E la SACE SpA, acquistata da Cassa Depositi e Prestiti in data 9 novembre 2013 e da essa controllata al 100%, che offre servizi di export credit, assicurazione del credito, protezione degli investimenti all’estero, garanzie finanziarie, cauzioni, factoring e sostiene la competitività delle imprese in Italia e all’estero, operando in 189 paesi e garantendo flussi di cassa stabili e trasformando i rischi di insolvenza delle imprese in opportunità di sviluppo, in questo panorama cosa fa?
A chi fosse sfuggita qualche riga più su, segnalo che la SACE ha supportato la consegna avvenuta lo scorso 10 luglio a Israele di due caccia Alenia Aermacchi M346. Sono solo i primi due di una fornitura di ben 30 velivoli M346 entro il 2016.
Come già ricordato, questi aerei, spacciati per velivoli da addestramento, verosimilmente verranno utilizzati nella carneficina in atto nella Striscia di Gaza.
Tenuto conto che sia la nostra Costituzione che la legge 185/1990 vietano il commercio di armi con paesi belligeranti, mi sono chiesta come sia possibile che il Governo italiano consenta alla Sace, azienda pubblica nazionale, di sostenere la fornitura degli M346.
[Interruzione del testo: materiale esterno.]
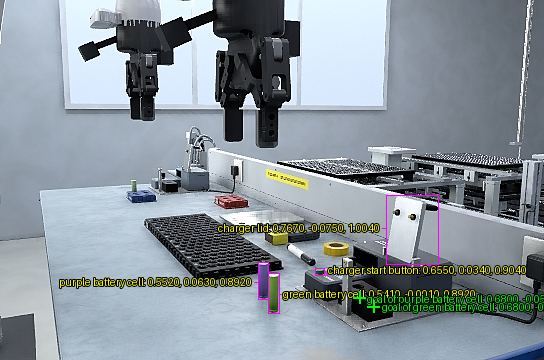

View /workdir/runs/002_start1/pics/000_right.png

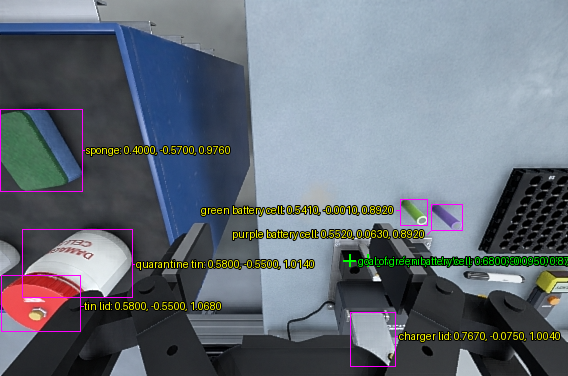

Così, due giorni fa ho depositato un’interrogazione parlamentare rivolgendomi a Padoan, ministro del Tesoro, chiedendo di fornire prontamente il “Riepilogo in dettaglio suddiviso per Istituti di Credito”.
Nel riepilogo sono poste in evidenza le singole operazioni autorizzate agli Istituti di Credito per le esportazioni di armamenti italiani per contrastare il pericolo di favorire gruppi bancari esteri che operano in Italia e soprattutto quelli che non hanno emanato direttive e non offrono alcuna rendicontazione sulle operazioni finanziarie nel settore degli armamenti e sulle esportazioni di sistemi militari.
Inoltre, ho chiesto un suo impegno ad adottare provvedimenti che impediscano il supporto a operazione in armi da parte di SACE e società similari.
Confindo in una risposta immediata mentre è in atto una strage, di bambini e di civili, in cui anche l’Italia ha le sue responsabilità.